Critique

Le Choc des Titans

Titre original : Clash of the Titans

IMDb 5.8 / 10
Allociné 2.9 / 5
Rotten T. 27%
Critique
Affiche de Le Choc des Titans

Le Choc des Titans

Le Choc des Titans, en 2010, prend Sam Worthington, Liam Neeson, Ralph Fiennes, Gemma Arterton, Mads Mikkelsen, Alexa Davalos et Jason Flemyng, puis rééquipe la mythologie grecque à la mode blockbuster de l’ère post-300. Louis Leterrier y dirige avec une énergie brutale, frontale, qu’on a trop vite méprisée au nom d’une noblesse mythologique imaginaire. Worthington y avance comme un bloc de matière combattante, Fiennes et Neeson se disputent un Olympien cabotinage qui vaut à lui seul le détour, et le film sait très bien que les mythes ont toujours eu besoin de monstres, de sable et de vacarme.

2010 est aussi l’année où le péplum et la fantasy mythologique reviennent régulièrement dans le champ mainstream, portés par les technologies numériques et un appétit renouvelé pour les grands récits de dieux rendus “plus durs”. Le Choc des Titans appartient exactement à cette vague. Il n’essaie pas de proposer une lecture philologique, il propose une réactivation musclée du vieux besoin de voir des hommes face à des créatures trop grandes. C’est moins fin qu’un séminaire, certes, mais plus fidèle à l’énergie primaire du mythe.

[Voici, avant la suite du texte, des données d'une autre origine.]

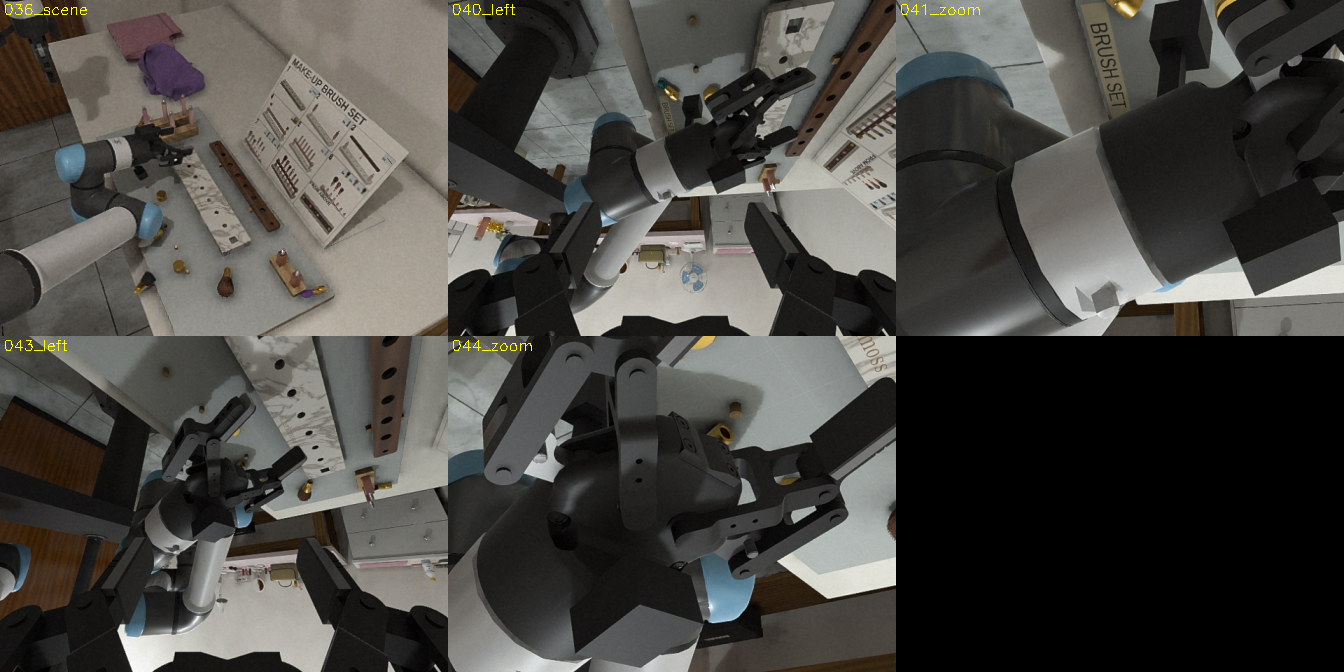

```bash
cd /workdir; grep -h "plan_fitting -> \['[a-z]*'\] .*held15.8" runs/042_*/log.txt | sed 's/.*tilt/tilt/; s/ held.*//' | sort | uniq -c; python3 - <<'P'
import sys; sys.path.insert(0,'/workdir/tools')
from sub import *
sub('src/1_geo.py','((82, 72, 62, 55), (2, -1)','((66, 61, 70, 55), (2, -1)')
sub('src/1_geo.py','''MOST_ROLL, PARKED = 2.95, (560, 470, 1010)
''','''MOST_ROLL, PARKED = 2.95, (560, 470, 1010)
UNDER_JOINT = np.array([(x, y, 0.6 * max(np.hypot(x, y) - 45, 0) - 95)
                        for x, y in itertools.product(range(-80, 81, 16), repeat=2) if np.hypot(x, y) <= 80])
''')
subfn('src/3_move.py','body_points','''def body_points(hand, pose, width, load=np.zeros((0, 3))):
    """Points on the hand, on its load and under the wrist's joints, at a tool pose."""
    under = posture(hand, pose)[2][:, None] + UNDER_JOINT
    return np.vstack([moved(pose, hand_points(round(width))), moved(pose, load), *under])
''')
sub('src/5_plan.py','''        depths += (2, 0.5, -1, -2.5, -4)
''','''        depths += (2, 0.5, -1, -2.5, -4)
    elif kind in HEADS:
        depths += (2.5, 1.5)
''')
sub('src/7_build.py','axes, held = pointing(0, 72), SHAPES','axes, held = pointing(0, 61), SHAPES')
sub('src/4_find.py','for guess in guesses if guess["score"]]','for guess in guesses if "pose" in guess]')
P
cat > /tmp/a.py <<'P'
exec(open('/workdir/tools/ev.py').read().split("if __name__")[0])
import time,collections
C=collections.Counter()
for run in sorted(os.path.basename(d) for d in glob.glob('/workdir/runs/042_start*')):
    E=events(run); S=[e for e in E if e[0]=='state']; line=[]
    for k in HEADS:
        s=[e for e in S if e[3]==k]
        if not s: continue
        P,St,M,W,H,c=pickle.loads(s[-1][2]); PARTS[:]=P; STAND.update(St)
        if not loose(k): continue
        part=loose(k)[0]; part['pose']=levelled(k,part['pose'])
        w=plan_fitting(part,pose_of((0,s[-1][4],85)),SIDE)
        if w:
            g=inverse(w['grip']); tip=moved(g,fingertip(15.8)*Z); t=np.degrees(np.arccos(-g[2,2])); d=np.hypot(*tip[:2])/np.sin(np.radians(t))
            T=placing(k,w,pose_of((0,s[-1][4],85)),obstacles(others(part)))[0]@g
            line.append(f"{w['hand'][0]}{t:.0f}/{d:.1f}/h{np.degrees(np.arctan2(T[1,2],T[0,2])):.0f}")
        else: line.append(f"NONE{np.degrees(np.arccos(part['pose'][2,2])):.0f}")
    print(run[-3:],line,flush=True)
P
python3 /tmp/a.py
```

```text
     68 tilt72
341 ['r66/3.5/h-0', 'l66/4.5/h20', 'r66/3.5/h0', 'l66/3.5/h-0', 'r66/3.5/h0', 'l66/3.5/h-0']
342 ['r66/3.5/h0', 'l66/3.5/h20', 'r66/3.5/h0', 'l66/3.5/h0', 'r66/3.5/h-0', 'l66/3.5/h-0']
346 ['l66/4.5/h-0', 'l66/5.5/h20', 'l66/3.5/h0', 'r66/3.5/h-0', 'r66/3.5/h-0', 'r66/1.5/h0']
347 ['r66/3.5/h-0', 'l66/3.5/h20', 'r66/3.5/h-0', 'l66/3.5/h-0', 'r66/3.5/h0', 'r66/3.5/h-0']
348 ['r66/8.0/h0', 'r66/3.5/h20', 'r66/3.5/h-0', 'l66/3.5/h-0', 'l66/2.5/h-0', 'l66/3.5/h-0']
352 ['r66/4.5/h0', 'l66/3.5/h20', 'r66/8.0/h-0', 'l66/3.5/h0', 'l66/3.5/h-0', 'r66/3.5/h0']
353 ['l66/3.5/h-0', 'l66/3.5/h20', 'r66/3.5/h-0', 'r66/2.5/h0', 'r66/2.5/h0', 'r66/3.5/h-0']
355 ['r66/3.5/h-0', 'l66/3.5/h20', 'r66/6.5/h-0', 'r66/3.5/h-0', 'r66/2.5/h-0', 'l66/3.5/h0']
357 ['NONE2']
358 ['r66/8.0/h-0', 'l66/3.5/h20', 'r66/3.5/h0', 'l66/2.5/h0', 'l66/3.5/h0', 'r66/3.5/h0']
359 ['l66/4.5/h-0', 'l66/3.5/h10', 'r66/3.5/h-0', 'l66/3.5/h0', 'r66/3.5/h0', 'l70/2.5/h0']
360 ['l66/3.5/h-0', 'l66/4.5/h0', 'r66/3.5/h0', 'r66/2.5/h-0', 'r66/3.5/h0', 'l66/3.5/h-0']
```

Le film est voyant, surexposé par endroits, souvent très martial. J’y trouve pourtant un mérite : il traite encore le monstre comme événement. Dans bien des franchises, la créature est devenue une ligne d’asset numérique. Ici, même quand c’est maladroit, elle reste un choc de présence dans le récit. Et je garderai toujours un peu d’estime pour les films qui comprennent qu’un héros doit parfois simplement courir très vite devant une colère divine immense.

Anecdote de tournage

🎬 Le saviez-vous ?

une tête de Méduse animatronique aurait été rangée sous voile noir après avoir “revendiqué la pleine propriété juridique du regard pétrifiant sur l’Antiquité de synthèse”.